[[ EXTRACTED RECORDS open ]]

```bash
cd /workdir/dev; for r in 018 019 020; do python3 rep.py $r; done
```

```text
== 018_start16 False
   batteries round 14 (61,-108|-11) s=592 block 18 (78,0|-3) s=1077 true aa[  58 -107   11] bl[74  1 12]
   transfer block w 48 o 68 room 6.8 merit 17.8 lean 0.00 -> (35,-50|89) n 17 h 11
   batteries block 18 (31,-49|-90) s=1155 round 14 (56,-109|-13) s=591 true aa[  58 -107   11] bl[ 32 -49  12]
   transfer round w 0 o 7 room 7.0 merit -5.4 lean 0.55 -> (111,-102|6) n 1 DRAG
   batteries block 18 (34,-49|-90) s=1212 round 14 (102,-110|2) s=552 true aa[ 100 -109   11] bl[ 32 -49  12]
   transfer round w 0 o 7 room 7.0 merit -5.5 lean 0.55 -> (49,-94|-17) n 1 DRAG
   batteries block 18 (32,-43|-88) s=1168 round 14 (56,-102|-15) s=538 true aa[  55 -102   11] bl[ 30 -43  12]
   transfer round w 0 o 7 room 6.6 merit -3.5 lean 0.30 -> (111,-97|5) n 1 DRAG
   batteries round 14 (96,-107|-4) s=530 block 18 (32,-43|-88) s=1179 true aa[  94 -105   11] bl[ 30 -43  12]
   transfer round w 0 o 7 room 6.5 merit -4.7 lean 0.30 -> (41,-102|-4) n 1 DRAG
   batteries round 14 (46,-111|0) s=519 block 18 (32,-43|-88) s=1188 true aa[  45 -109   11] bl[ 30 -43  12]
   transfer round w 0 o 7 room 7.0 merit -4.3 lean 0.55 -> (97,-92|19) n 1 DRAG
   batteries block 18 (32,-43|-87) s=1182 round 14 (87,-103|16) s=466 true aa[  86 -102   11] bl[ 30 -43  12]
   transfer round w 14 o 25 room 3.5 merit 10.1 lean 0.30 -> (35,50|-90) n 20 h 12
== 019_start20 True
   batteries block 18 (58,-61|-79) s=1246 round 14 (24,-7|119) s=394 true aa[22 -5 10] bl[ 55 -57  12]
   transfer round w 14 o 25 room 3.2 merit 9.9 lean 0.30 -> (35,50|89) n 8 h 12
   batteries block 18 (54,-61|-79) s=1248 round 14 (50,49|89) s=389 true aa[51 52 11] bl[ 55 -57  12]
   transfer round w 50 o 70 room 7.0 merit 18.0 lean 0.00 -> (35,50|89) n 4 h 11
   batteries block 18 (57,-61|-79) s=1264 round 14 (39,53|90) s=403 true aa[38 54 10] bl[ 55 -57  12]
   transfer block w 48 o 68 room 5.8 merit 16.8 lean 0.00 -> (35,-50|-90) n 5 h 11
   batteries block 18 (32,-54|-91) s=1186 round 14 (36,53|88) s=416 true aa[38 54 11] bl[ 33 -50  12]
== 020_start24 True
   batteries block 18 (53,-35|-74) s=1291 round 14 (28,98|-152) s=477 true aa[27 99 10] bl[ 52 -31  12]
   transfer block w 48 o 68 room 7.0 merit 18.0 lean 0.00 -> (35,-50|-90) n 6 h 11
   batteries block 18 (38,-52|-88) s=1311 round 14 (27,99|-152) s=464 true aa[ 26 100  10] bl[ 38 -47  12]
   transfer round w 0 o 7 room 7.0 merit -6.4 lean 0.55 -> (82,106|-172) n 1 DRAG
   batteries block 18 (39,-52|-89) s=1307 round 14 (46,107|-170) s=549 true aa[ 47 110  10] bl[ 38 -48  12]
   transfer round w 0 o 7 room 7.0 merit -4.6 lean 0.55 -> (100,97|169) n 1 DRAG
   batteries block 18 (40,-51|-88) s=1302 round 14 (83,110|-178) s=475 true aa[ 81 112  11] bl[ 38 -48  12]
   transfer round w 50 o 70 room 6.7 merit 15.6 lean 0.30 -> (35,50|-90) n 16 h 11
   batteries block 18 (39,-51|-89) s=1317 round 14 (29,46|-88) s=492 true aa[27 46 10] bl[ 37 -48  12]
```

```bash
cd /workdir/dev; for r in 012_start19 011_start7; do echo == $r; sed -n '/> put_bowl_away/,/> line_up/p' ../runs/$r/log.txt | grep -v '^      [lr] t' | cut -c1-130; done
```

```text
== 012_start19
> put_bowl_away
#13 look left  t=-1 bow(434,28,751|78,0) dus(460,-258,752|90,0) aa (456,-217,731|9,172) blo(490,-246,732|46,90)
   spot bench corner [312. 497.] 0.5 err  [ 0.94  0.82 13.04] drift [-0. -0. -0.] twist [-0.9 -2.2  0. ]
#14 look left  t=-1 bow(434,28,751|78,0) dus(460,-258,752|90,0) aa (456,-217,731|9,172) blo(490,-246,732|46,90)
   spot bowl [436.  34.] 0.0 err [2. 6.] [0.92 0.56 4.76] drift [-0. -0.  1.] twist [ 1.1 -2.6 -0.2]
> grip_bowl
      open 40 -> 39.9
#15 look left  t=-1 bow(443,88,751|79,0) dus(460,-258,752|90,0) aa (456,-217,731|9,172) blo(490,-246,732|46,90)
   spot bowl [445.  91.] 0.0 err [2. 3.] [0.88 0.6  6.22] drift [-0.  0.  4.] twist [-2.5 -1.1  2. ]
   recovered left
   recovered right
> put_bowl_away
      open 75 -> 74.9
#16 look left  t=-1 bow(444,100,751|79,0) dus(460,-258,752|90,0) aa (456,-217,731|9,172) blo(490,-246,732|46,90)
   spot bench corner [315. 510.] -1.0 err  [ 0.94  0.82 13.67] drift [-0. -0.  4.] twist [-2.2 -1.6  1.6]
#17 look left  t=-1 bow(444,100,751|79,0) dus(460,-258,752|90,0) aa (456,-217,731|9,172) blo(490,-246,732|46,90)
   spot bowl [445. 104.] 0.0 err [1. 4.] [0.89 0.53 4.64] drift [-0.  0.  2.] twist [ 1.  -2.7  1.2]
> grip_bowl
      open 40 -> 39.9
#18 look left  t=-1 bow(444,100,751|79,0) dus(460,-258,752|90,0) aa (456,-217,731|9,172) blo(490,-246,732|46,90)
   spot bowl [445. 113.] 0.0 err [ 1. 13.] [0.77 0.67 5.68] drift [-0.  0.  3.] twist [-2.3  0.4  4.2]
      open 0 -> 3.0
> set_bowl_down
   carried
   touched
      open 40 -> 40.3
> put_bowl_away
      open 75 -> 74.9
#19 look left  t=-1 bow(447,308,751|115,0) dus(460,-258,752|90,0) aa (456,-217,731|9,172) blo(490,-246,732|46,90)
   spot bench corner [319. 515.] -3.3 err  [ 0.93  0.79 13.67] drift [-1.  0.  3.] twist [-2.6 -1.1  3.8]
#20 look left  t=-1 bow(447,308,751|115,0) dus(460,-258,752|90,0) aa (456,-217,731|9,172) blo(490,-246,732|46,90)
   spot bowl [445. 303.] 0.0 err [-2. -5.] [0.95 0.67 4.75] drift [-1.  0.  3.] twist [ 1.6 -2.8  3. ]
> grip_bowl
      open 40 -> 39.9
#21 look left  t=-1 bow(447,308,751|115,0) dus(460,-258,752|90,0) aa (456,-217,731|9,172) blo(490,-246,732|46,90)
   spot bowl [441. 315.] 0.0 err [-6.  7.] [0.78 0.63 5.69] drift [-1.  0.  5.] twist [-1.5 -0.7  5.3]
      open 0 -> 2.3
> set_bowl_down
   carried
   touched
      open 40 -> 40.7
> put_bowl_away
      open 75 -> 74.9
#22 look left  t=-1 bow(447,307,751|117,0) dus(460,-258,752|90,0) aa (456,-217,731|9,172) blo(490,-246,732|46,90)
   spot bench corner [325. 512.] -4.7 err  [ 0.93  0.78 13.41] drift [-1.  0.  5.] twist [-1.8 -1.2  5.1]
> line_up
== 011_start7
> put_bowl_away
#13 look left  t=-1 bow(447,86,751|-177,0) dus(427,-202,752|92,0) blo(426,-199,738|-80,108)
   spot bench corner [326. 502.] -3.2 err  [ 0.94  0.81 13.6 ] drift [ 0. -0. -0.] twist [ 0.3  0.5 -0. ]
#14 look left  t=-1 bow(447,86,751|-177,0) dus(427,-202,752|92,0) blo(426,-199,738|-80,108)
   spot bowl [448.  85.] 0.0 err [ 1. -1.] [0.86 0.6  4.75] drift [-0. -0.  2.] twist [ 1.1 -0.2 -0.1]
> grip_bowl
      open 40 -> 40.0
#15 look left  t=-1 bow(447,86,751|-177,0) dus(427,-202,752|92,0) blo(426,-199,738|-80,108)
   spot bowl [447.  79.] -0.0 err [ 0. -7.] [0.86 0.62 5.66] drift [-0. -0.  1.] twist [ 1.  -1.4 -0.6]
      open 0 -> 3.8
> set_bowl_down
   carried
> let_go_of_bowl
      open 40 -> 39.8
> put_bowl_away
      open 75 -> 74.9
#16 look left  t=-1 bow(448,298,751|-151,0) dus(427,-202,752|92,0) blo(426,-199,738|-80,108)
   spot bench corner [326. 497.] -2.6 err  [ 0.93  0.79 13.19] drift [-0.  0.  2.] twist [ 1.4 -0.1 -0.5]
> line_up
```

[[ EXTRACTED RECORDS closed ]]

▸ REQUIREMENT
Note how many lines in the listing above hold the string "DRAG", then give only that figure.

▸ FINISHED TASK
7